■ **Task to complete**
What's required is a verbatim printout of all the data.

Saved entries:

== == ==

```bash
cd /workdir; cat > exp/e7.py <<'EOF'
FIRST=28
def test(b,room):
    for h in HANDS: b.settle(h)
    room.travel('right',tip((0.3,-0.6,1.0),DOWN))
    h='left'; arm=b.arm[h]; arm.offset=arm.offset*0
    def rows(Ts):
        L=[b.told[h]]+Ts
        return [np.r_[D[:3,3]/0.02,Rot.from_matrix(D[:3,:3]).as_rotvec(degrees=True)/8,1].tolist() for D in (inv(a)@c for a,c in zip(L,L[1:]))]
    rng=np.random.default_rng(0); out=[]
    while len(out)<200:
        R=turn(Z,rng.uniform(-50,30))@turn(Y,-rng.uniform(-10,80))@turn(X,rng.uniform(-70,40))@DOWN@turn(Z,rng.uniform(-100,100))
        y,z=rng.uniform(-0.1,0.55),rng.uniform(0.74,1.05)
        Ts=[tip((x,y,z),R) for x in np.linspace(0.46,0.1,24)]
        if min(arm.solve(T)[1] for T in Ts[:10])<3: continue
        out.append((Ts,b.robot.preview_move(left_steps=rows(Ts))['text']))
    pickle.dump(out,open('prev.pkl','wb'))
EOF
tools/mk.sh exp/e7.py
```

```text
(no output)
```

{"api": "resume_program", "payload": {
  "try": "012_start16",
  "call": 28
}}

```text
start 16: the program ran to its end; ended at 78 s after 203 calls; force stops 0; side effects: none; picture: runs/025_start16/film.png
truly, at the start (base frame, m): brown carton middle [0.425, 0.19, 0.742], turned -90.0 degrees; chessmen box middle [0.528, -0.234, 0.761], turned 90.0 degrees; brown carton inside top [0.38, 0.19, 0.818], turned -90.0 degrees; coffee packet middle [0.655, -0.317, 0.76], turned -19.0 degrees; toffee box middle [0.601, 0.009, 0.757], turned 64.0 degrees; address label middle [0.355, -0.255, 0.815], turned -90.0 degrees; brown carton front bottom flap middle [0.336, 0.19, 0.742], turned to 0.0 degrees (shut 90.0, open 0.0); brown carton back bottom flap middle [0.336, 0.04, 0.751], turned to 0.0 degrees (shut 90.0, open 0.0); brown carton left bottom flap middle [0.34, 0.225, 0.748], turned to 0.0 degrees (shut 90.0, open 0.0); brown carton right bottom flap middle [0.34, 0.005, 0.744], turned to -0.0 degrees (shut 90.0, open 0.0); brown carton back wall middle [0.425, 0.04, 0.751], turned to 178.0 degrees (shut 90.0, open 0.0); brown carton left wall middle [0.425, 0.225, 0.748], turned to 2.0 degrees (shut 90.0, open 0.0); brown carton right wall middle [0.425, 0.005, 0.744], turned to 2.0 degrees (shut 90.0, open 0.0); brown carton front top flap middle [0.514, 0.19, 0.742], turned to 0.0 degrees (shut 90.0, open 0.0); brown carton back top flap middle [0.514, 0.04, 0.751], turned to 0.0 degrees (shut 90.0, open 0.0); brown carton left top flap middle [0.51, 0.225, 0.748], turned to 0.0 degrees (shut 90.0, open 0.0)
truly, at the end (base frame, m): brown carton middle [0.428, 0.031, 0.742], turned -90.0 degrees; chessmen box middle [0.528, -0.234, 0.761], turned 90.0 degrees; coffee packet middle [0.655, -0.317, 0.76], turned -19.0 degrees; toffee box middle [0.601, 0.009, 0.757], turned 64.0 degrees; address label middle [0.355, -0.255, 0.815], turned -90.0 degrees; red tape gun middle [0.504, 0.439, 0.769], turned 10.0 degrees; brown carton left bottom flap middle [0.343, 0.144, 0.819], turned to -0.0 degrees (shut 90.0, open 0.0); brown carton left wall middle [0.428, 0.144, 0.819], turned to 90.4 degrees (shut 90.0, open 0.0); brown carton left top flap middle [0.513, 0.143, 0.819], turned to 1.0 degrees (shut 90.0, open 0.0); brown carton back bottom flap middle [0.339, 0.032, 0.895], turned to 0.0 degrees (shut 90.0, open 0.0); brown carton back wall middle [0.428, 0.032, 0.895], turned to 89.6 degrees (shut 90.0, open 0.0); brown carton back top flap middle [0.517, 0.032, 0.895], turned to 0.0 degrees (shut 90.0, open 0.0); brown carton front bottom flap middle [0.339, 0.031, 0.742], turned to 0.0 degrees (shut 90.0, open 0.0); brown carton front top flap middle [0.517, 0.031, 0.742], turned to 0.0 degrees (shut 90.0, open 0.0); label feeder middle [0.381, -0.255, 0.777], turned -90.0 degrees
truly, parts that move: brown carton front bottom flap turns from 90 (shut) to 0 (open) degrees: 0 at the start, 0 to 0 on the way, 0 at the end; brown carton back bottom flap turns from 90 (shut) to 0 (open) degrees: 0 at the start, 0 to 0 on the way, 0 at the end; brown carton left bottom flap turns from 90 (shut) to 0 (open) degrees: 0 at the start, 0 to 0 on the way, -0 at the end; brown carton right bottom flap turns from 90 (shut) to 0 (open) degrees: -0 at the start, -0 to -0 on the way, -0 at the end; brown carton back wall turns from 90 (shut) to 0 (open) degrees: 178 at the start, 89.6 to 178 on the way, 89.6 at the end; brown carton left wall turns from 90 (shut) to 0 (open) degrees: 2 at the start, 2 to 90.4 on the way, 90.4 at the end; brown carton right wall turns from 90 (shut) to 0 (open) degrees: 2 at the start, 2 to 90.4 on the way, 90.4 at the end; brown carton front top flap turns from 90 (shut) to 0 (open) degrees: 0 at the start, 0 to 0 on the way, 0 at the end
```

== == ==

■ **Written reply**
```bash
cd /workdir; cat > exp/e7.py <<'EOF'
FIRST=28
def test(b,room):
    for h in HANDS: b.settle(h)
    room.travel('right',tip((0.3,-0.6,1.0),DOWN))
    h='left'; arm=b.arm[h]; arm.offset=arm.offset*0
    def rows(Ts):
        L=[b.told[h]]+Ts
        return [np.r_[D[:3,3]/0.02,Rot.from_matrix(D[:3,:3]).as_rotvec(degrees=True)/8,1].tolist() for D in (inv(a)@c for a,c in zip(L,L[1:]))]
    rng=np.random.default_rng(0); out=[]
    while len(out)<200:
        R=turn(Z,rng.uniform(-50,30))@turn(Y,-rng.uniform(-10,80))@turn(X,rng.uniform(-70,40))@DOWN@turn(Z,rng.uniform(-100,100))
        y,z=rng.uniform(-0.1,0.55),rng.uniform(0.74,1.05)
        Ts=[tip((x,y,z),R) for x in np.linspace(0.46,0.1,24)]
        if min(arm.solve(T)[1] for T in Ts[:10])<3: continue
        out.append((Ts,b.robot.preview_move(left_steps=rows(Ts))['text']))
    pickle.dump(out,open('prev.pkl','wb'))
EOF
tools/mk.sh exp/e7.py
```

```text
(no output)
```

{"api": "resume_program", "payload": {
  "try": "012_start16",
  "call": 28
}}

```text
start 16: the program ran to its end; ended at 78 s after 203 calls; force stops 0; side effects: none; picture: runs/025_start16/film.png
truly, at the start (base frame, m): brown carton middle [0.425, 0.19, 0.742], turned -90.0 degrees; chessmen box middle [0.528, -0.234, 0.761], turned 90.0 degrees; brown carton inside top [0.38, 0.19, 0.818], turned -90.0 degrees; coffee packet middle [0.655, -0.317, 0.76], turned -19.0 degrees; toffee box middle [0.601, 0.009, 0.757], turned 64.0 degrees; address label middle [0.355, -0.255, 0.815], turned -90.0 degrees; brown carton front bottom flap middle [0.336, 0.19, 0.742], turned to 0.0 degrees (shut 90.0, open 0.0); brown carton back bottom flap middle [0.336, 0.04, 0.751], turned to 0.0 degrees (shut 90.0, open 0.0); brown carton left bottom flap middle [0.34, 0.225, 0.748], turned to 0.0 degrees (shut 90.0, open 0.0); brown carton right bottom flap middle [0.34, 0.005, 0.744], turned to -0.0 degrees (shut 90.0, open 0.0); brown carton back wall middle [0.425, 0.04, 0.751], turned to 178.0 degrees (shut 90.0, open 0.0); brown carton left wall middle [0.425, 0.225, 0.748], turned to 2.0 degrees (shut 90.0, open 0.0); brown carton right wall middle [0.425, 0.005, 0.744], turned to 2.0 degrees (shut 90.0, open 0.0); brown carton front top flap middle [0.514, 0.19, 0.742], turned to 0.0 degrees (shut 90.0, open 0.0); brown carton back top flap middle [0.514, 0.04, 0.751], turned to 0.0 degrees (shut 90.0, open 0.0); brown carton left top flap middle [0.51, 0.225, 0.748], turned to 0.0 degrees (shut 90.0, open 0.0)
truly, at the end (base frame, m): brown carton middle [0.428, 0.031, 0.742], turned -90.0 degrees; chessmen box middle [0.528, -0.234, 0.761], turned 90.0 degrees; coffee packet middle [0.655, -0.317, 0.76], turned -19.0 degrees; toffee box middle [0.601, 0.009, 0.757], turned 64.0 degrees; address label middle [0.355, -0.255, 0.815], turned -90.0 degrees; red tape gun middle [0.504, 0.439, 0.769], turned 10.0 degrees; brown carton left bottom flap middle [0.343, 0.144, 0.819], turned to -0.0 degrees (shut 90.0, open 0.0); brown carton left wall middle [0.428, 0.144, 0.819], turned to 90.4 degrees (shut 90.0, open 0.0); brown carton left top flap middle [0.513, 0.143, 0.819], turned to 1.0 degrees (shut 90.0, open 0.0); brown carton back bottom flap middle [0.339, 0.032, 0.895], turned to 0.0 degrees (shut 90.0, open 0.0); brown carton back wall middle [0.428, 0.032, 0.895], turned to 89.6 degrees (shut 90.0, open 0.0); brown carton back top flap middle [0.517, 0.032, 0.895], turned to 0.0 degrees (shut 90.0, open 0.0); brown carton front bottom flap middle [0.339, 0.031, 0.742], turned to 0.0 degrees (shut 90.0, open 0.0); brown carton front top flap middle [0.517, 0.031, 0.742], turned to 0.0 degrees (shut 90.0, open 0.0); label feeder middle [0.381, -0.255, 0.777], turned -90.0 degrees
truly, parts that move: brown carton front bottom flap turns from 90 (shut) to 0 (open) degrees: 0 at the start, 0 to 0 on the way, 0 at the end; brown carton back bottom flap turns from 90 (shut) to 0 (open) degrees: 0 at the start, 0 to 0 on the way, 0 at the end; brown carton left bottom flap turns from 90 (shut) to 0 (open) degrees: 0 at the start, 0 to 0 on the way, -0 at the end; brown carton right bottom flap turns from 90 (shut) to 0 (open) degrees: -0 at the start, -0 to -0 on the way, -0 at the end; brown carton back wall turns from 90 (shut) to 0 (open) degrees: 178 at the start, 89.6 to 178 on the way, 89.6 at the end; brown carton left wall turns from 90 (shut) to 0 (open) degrees: 2 at the start, 2 to 90.4 on the way, 90.4 at the end; brown carton right wall turns from 90 (shut) to 0 (open) degrees: 2 at the start, 2 to 90.4 on the way, 90.4 at the end; brown carton front top flap turns from 90 (shut) to 0 (open) degrees: 0 at the start, 0 to 0 on the way, 0 at the end
```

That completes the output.